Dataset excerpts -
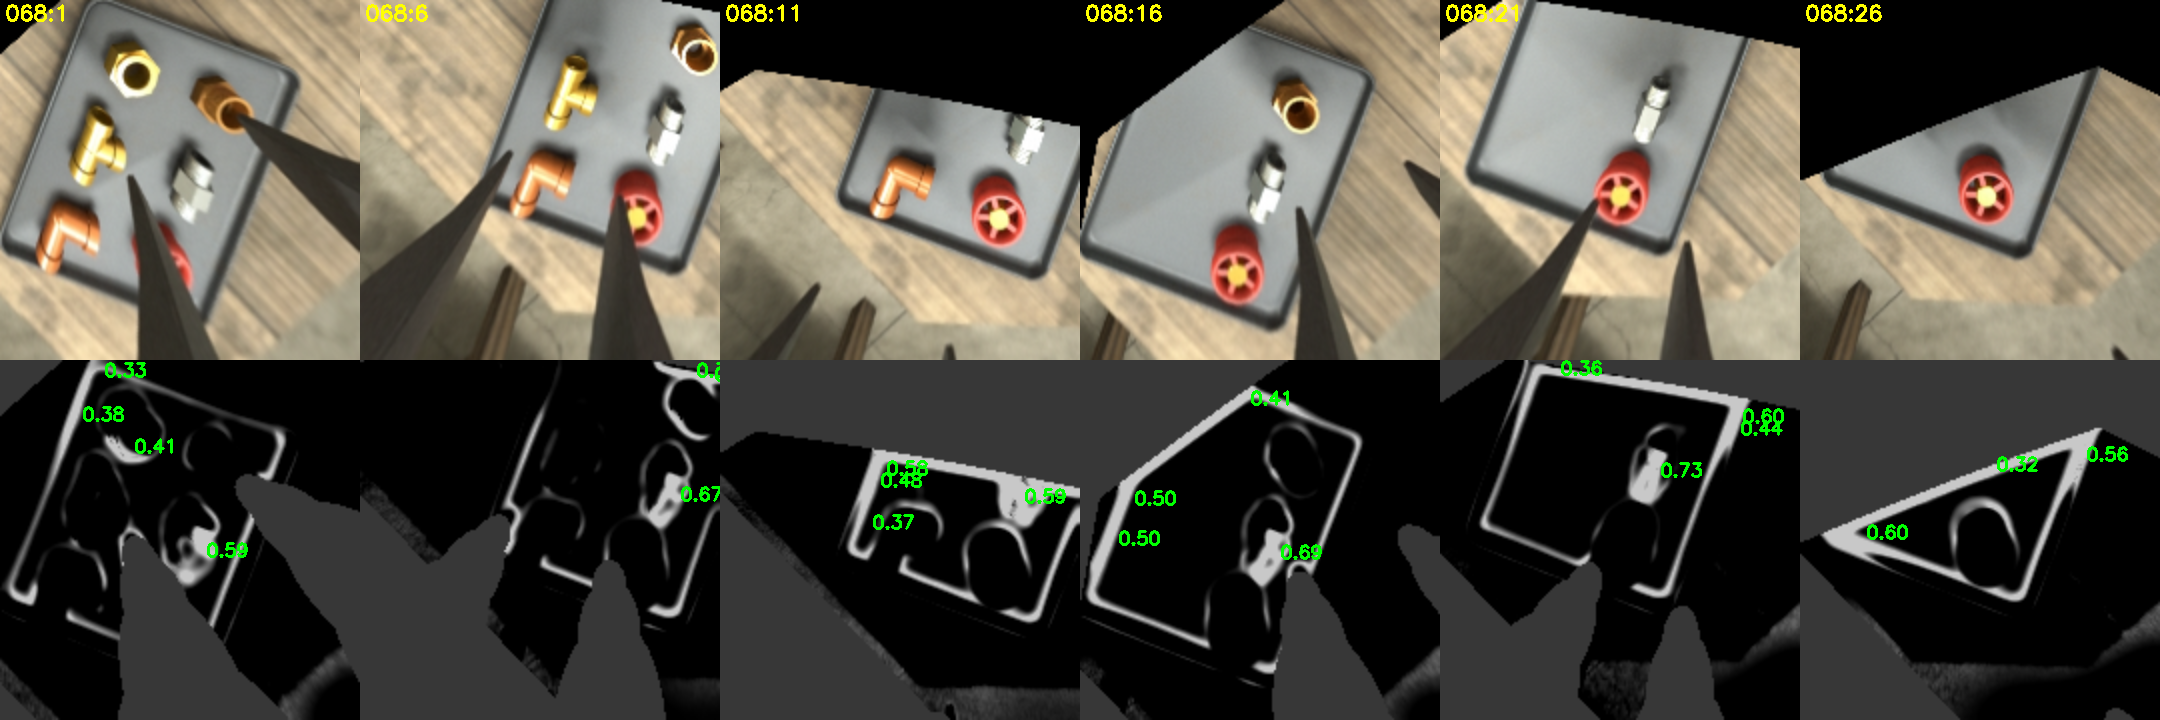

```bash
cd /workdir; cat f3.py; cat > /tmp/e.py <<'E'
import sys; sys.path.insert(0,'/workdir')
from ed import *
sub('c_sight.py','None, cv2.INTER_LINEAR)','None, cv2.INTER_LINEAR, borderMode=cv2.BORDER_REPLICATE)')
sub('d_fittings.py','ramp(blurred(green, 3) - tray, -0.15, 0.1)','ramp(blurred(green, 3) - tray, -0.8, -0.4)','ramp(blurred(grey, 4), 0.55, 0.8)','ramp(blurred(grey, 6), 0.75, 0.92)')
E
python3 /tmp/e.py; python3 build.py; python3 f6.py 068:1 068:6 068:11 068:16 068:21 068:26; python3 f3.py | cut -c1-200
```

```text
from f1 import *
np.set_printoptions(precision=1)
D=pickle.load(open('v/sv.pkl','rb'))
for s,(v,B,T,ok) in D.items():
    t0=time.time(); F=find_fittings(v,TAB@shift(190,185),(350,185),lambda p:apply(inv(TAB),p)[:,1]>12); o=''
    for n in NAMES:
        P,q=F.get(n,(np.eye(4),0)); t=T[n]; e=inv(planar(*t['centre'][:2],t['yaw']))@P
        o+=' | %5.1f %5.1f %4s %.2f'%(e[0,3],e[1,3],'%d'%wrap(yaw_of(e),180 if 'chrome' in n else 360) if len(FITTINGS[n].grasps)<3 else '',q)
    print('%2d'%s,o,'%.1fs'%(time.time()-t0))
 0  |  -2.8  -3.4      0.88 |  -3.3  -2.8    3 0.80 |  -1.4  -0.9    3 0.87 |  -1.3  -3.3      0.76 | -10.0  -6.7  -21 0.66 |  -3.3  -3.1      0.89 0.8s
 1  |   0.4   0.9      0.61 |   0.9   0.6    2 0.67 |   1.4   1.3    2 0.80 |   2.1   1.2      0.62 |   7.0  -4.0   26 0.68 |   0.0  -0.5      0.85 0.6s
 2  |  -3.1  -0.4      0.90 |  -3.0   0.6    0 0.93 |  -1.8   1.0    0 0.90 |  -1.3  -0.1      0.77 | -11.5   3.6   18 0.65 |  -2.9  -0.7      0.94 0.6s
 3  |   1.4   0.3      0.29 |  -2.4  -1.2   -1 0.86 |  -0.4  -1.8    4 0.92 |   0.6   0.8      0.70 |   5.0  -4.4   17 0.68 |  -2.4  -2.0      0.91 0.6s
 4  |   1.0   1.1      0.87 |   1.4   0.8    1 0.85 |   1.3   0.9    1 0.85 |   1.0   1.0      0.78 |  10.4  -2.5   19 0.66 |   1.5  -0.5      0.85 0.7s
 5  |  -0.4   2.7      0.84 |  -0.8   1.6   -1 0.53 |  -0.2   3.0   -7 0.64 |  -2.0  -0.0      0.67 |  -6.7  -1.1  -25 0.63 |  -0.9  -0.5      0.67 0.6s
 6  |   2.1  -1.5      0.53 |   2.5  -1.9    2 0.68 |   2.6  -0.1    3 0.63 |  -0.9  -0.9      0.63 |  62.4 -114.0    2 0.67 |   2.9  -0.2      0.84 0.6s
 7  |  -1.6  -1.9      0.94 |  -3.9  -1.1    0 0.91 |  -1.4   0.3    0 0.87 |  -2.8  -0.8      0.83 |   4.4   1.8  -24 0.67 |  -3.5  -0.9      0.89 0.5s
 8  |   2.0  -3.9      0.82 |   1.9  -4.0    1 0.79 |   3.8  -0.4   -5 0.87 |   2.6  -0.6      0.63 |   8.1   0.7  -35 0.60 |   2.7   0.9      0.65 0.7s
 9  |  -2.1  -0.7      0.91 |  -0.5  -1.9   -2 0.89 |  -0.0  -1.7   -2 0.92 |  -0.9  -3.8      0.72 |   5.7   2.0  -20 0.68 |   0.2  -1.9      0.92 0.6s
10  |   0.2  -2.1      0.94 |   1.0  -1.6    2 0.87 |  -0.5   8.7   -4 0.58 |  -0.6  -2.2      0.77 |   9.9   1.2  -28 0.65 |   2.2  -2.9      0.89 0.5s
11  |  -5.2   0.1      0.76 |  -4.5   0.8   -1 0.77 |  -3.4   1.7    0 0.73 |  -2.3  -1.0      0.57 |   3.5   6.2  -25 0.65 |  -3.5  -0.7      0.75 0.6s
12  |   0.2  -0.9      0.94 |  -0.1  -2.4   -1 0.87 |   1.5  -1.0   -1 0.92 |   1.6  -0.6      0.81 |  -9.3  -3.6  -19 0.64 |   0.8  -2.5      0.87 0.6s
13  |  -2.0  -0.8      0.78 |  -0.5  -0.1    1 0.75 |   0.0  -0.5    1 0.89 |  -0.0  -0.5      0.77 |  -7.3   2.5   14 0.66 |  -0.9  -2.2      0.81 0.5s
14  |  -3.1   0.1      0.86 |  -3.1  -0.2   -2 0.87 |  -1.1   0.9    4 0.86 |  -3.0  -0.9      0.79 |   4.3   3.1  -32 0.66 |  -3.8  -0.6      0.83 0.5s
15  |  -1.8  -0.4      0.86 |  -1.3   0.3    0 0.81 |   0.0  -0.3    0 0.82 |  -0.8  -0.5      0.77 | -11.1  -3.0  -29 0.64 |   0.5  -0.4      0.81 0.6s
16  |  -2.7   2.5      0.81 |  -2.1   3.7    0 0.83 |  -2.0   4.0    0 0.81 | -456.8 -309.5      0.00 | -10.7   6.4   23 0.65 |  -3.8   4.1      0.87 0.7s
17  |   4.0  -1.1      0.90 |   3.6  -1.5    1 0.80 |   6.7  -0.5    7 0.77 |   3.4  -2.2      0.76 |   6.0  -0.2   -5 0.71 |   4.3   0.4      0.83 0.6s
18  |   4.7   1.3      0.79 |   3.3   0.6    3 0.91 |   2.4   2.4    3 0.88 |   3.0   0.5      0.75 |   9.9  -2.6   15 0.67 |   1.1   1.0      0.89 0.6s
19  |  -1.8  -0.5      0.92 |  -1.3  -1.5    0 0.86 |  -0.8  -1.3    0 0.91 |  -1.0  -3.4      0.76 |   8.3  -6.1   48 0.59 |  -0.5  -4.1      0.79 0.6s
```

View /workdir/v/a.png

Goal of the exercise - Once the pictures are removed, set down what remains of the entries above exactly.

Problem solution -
```bash
cd /workdir; cat f3.py; cat > /tmp/e.py <<'E'
import sys; sys.path.insert(0,'/workdir')
from ed import *
sub('c_sight.py','None, cv2.INTER_LINEAR)','None, cv2.INTER_LINEAR, borderMode=cv2.BORDER_REPLICATE)')
sub('d_fittings.py','ramp(blurred(green, 3) - tray, -0.15, 0.1)','ramp(blurred(green, 3) - tray, -0.8, -0.4)','ramp(blurred(grey, 4), 0.55, 0.8)','ramp(blurred(grey, 6), 0.75, 0.92)')
E
python3 /tmp/e.py; python3 build.py; python3 f6.py 068:1 068:6 068:11 068:16 068:21 068:26; python3 f3.py | cut -c1-200
```

```text
from f1 import *
np.set_printoptions(precision=1)
D=pickle.load(open('v/sv.pkl','rb'))
for s,(v,B,T,ok) in D.items():
    t0=time.time(); F=find_fittings(v,TAB@shift(190,185),(350,185),lambda p:apply(inv(TAB),p)[:,1]>12); o=''
    for n in NAMES:
        P,q=F.get(n,(np.eye(4),0)); t=T[n]; e=inv(planar(*t['centre'][:2],t['yaw']))@P
        o+=' | %5.1f %5.1f %4s %.2f'%(e[0,3],e[1,3],'%d'%wrap(yaw_of(e),180 if 'chrome' in n else 360) if len(FITTINGS[n].grasps)<3 else '',q)
    print('%2d'%s,o,'%.1fs'%(time.time()-t0))
 0  |  -2.8  -3.4      0.88 |  -3.3  -2.8    3 0.80 |  -1.4  -0.9    3 0.87 |  -1.3  -3.3      0.76 | -10.0  -6.7  -21 0.66 |  -3.3  -3.1      0.89 0.8s
 1  |   0.4   0.9      0.61 |   0.9   0.6    2 0.67 |   1.4   1.3    2 0.80 |   2.1   1.2      0.62 |   7.0  -4.0   26 0.68 |   0.0  -0.5      0.85 0.6s
 2  |  -3.1  -0.4      0.90 |  -3.0   0.6    0 0.93 |  -1.8   1.0    0 0.90 |  -1.3  -0.1      0.77 | -11.5   3.6   18 0.65 |  -2.9  -0.7      0.94 0.6s
 3  |   1.4   0.3      0.29 |  -2.4  -1.2   -1 0.86 |  -0.4  -1.8    4 0.92 |   0.6   0.8      0.70 |   5.0  -4.4   17 0.68 |  -2.4  -2.0      0.91 0.6s
 4  |   1.0   1.1      0.87 |   1.4   0.8    1 0.85 |   1.3   0.9    1 0.85 |   1.0   1.0      0.78 |  10.4  -2.5   19 0.66 |   1.5  -0.5      0.85 0.7s
 5  |  -0.4   2.7      0.84 |  -0.8   1.6   -1 0.53 |  -0.2   3.0   -7 0.64 |  -2.0  -0.0      0.67 |  -6.7  -1.1  -25 0.63 |  -0.9  -0.5      0.67 0.6s
 6  |   2.1  -1.5      0.53 |   2.5  -1.9    2 0.68 |   2.6  -0.1    3 0.63 |  -0.9  -0.9      0.63 |  62.4 -114.0    2 0.67 |   2.9  -0.2      0.84 0.6s
 7  |  -1.6  -1.9      0.94 |  -3.9  -1.1    0 0.91 |  -1.4   0.3    0 0.87 |  -2.8  -0.8      0.83 |   4.4   1.8  -24 0.67 |  -3.5  -0.9      0.89 0.5s
 8  |   2.0  -3.9      0.82 |   1.9  -4.0    1 0.79 |   3.8  -0.4   -5 0.87 |   2.6  -0.6      0.63 |   8.1   0.7  -35 0.60 |   2.7   0.9      0.65 0.7s
 9  |  -2.1  -0.7      0.91 |  -0.5  -1.9   -2 0.89 |  -0.0  -1.7   -2 0.92 |  -0.9  -3.8      0.72 |   5.7   2.0  -20 0.68 |   0.2  -1.9      0.92 0.6s
10  |   0.2  -2.1      0.94 |   1.0  -1.6    2 0.87 |  -0.5   8.7   -4 0.58 |  -0.6  -2.2      0.77 |   9.9   1.2  -28 0.65 |   2.2  -2.9      0.89 0.5s
11  |  -5.2   0.1      0.76 |  -4.5   0.8   -1 0.77 |  -3.4   1.7    0 0.73 |  -2.3  -1.0      0.57 |   3.5   6.2  -25 0.65 |  -3.5  -0.7      0.75 0.6s
12  |   0.2  -0.9      0.94 |  -0.1  -2.4   -1 0.87 |   1.5  -1.0   -1 0.92 |   1.6  -0.6      0.81 |  -9.3  -3.6  -19 0.64 |   0.8  -2.5      0.87 0.6s
13  |  -2.0  -0.8      0.78 |  -0.5  -0.1    1 0.75 |   0.0  -0.5    1 0.89 |  -0.0  -0.5      0.77 |  -7.3   2.5   14 0.66 |  -0.9  -2.2      0.81 0.5s
14  |  -3.1   0.1      0.86 |  -3.1  -0.2   -2 0.87 |  -1.1   0.9    4 0.86 |  -3.0  -0.9      0.79 |   4.3   3.1  -32 0.66 |  -3.8  -0.6      0.83 0.5s
15  |  -1.8  -0.4      0.86 |  -1.3   0.3    0 0.81 |   0.0  -0.3    0 0.82 |  -0.8  -0.5      0.77 | -11.1  -3.0  -29 0.64 |   0.5  -0.4      0.81 0.6s
16  |  -2.7   2.5      0.81 |  -2.1   3.7    0 0.83 |  -2.0   4.0    0 0.81 | -456.8 -309.5      0.00 | -10.7   6.4   23 0.65 |  -3.8   4.1      0.87 0.7s
17  |   4.0  -1.1      0.90 |   3.6  -1.5    1 0.80 |   6.7  -0.5    7 0.77 |   3.4  -2.2      0.76 |   6.0  -0.2   -5 0.71 |   4.3   0.4      0.83 0.6s
18  |   4.7   1.3      0.79 |   3.3   0.6    3 0.91 |   2.4   2.4    3 0.88 |   3.0   0.5      0.75 |   9.9  -2.6   15 0.67 |   1.1   1.0      0.89 0.6s
19  |  -1.8  -0.5      0.92 |  -1.3  -1.5    0 0.86 |  -0.8  -1.3    0 0.91 |  -1.0  -3.4      0.76 |   8.3  -6.1   48 0.59 |  -0.5  -4.1      0.79 0.6s
```

View /workdir/v/a.png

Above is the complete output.